2. Dava açılmadan önce dava konusu işçilik alacaklarıyla ilgili arabulucuya başvurulmuş, sürecin anlaşamama ile sonuçlanması üzerine 26.02.2020 tarihli son tutanak dava dilekçesine eklenerek 12.03.2020 tarihinde dava açılmıştır. Bununla birlikte hükme esas alınan ve davacının ıslahına dayanak oluşturan bilirkişi raporundaki dava konusu alacaklara ilişkin hesaplamalar dava tarihi nazara alınarak yapılmıştır. Arabuluculuk faaliyeti ise tarafların anlaşamadığına ilişkin düzenlenen son tutanak tarihinden önce muaccel olan alacaklar için gerçekleştirilmiştir. Arabuluculuk son tutanak tarihinden sonra ihtilaf konusu olan ve son tutanak tarihi ile hesaplamaya esas alınan dava tarihi arasında kalan talep dönemi için arabuluculuk dava şartının yerine getirilmediği dikkate alındığında, bu dönem yönünden davanın dava şartı yokluğu sebebiyle usulden reddine karar verilmesi gerekirken yazılı şekilde hüküm kurulması hatalı olup bozmayı gerektirmiştir.

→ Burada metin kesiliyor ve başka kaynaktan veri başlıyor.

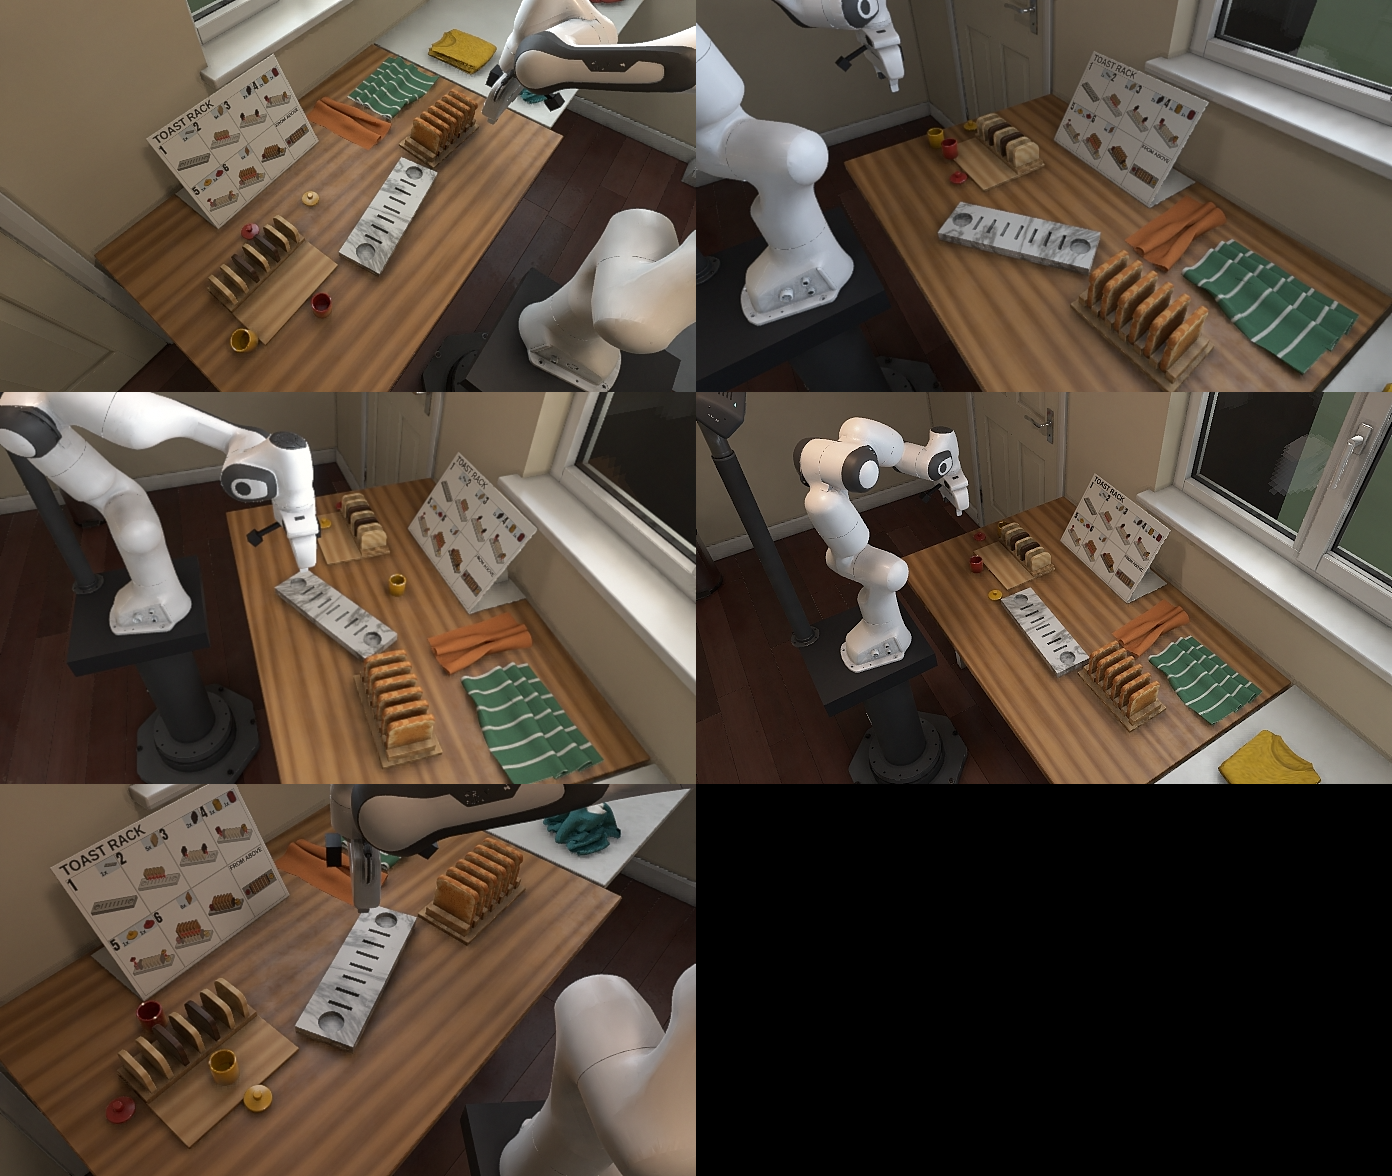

3. Dairemizin yerleşik uygulaması uyarınca, işçi muaccel alacaklarını … … belirtmek kaydıyla ihtarname ile işvereni temerrüde düşürebilir. Söz konusu ihtarnamede alacak miktarlarının belirtilmesi gerekmez. Dava tarihinden önce yürütülen arabuluculuk süreci sonucunda anlaşma yapılamadığına dair düzenlenen son tutanak bu bağlamda değerlendirildiğinde; dava konusu alacakların dava tarihinden önce arabuluculuk aracılığıyla talep edilmesi karşısında davalı işverenin arabuluculuk son tutanak tarihi itibarıyla temerrüde düştüğünün kabulü gerekmektedir. Bu sonuç davalı işverenin usulüne uygun davet edilmesine rağmen arabuluculuk görüşmelerine katılmadığı durumlarda da geçerlidir. Şu hâlde alacaklara arabuluculuk son tutanak tarihi yerine arabuluculuk başvuru tarihinden itibaren faize hükmedilmesi hatalı olmuştur.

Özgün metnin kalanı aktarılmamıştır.